This document describes the technical architecture of Rerun.

See also

The major components

Logging APIs

It all starts with logging. You can log rich data (point clouds, images, etc.) with either our Python SDK or our Rust SDK.

The logging SDK:s encodes the data using Apache Arrow (see more below).

The logging data can be written to disk as .rrd files, or transmitted over gRPC to either a Rerun Viewer or a Rerun Server.

Rerun Viewer

The Rerun Viewer is where log data is visualized. It is usually run as a native app, but can also be compiled to WebAssembly (Wasm) and run in a browser.

Native Viewer

The easiest way to launch the Viewer is directly from the logging API with rr.init("rerun_example_app", spawn=True). However, the standalone Viewer can also be run from the command line, for example to view an .rrd file: rerun mydata.rrd.

Web viewer

You can try running the Viewer in a browser using rr.serve() in Python, or using rerun --web-viewer mydata.rrd.

The web viewer consists of just a few small files - a thin .html, a .wasm blob, and an auto-generated .js bridge for the wasm. These files are served using the re_web_viewer_server crate.

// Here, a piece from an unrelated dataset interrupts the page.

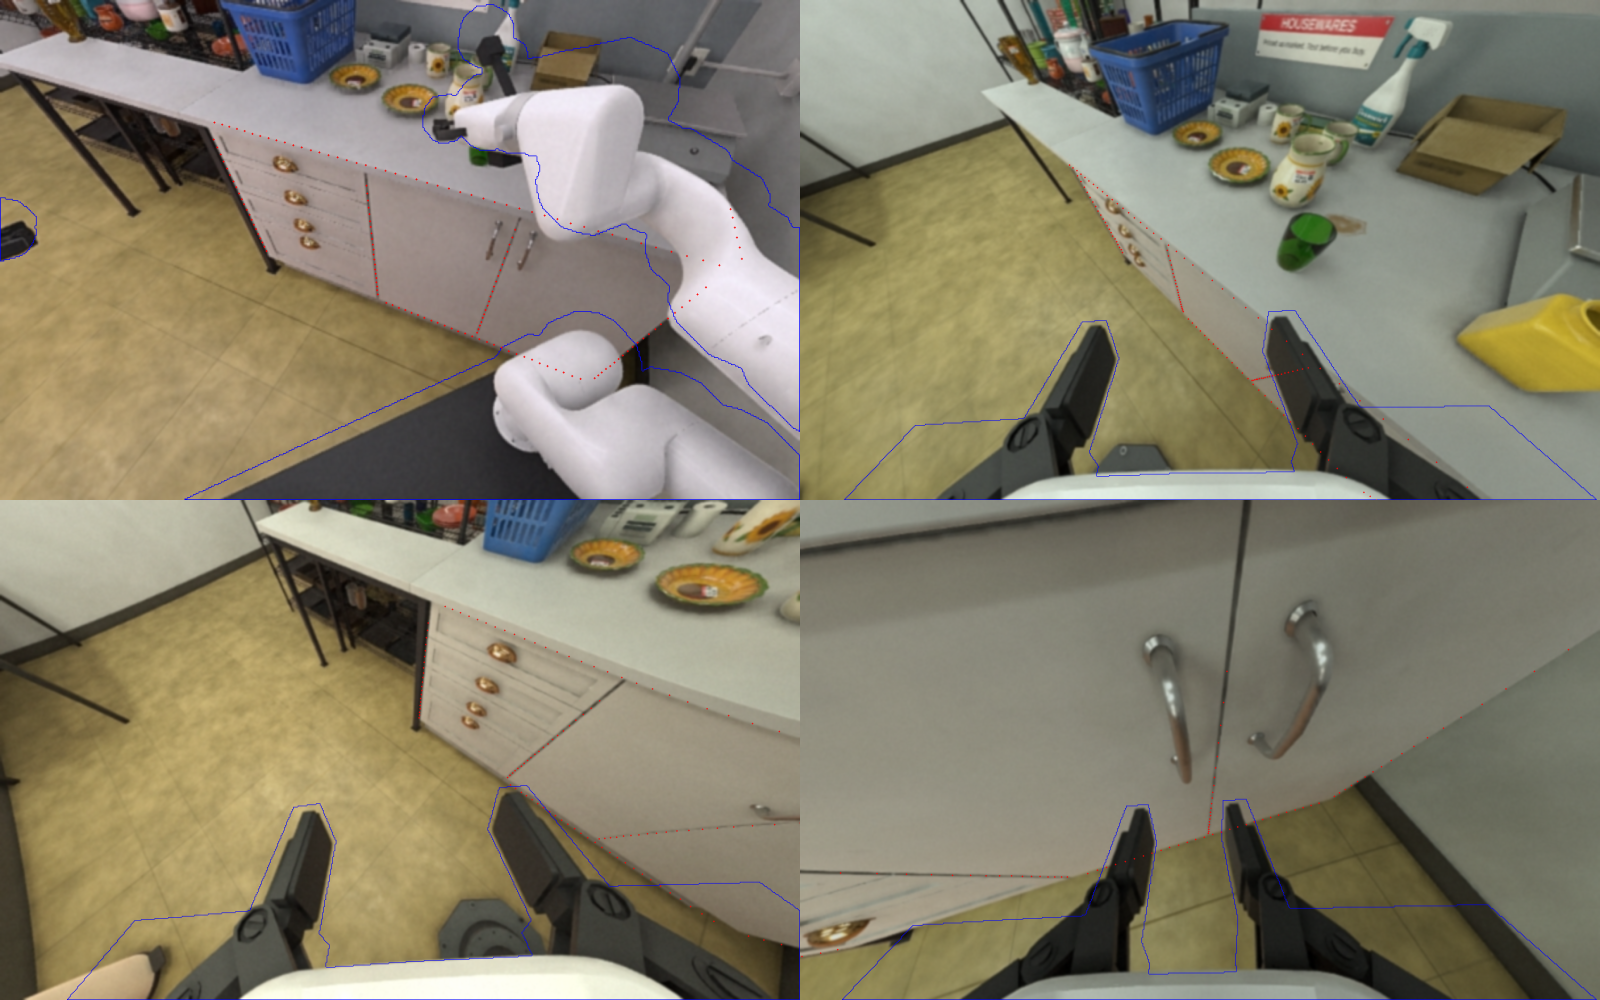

The web viewer can load .rrd files (just drag-drop them into the browser), or read logging data streamed over gRPC.

.rrd files

.rrd ("Rerun Data") is just a bunch of log messages appended one after the other to a file.

NOTE: .rrd files do not yet offer full backwards or forwards compatibility. However, the current version of Rerun will always be able to open .rrd files generated by the previous version. This is not guaranteed to work for files generated with older versions.

Technologies we use

Apache Arrow

Apache Arrow is a language-independent columnar memory format for arbitrary data. We use it to encode the log data when transmitting it over the network or storing it in an .rrd file. We also use it in our in-RAM data store, re_chunk_store.

In Rust, we use the arrow crate.

wgpu

The Rerun Viewer uses the wgpu graphics API. It provides a high-performance abstraction over Vulkan, Metal, D3D12, D3D11, OpenGLES, WebGL and WebGPU. This lets us write the same code graphics code for native as for web.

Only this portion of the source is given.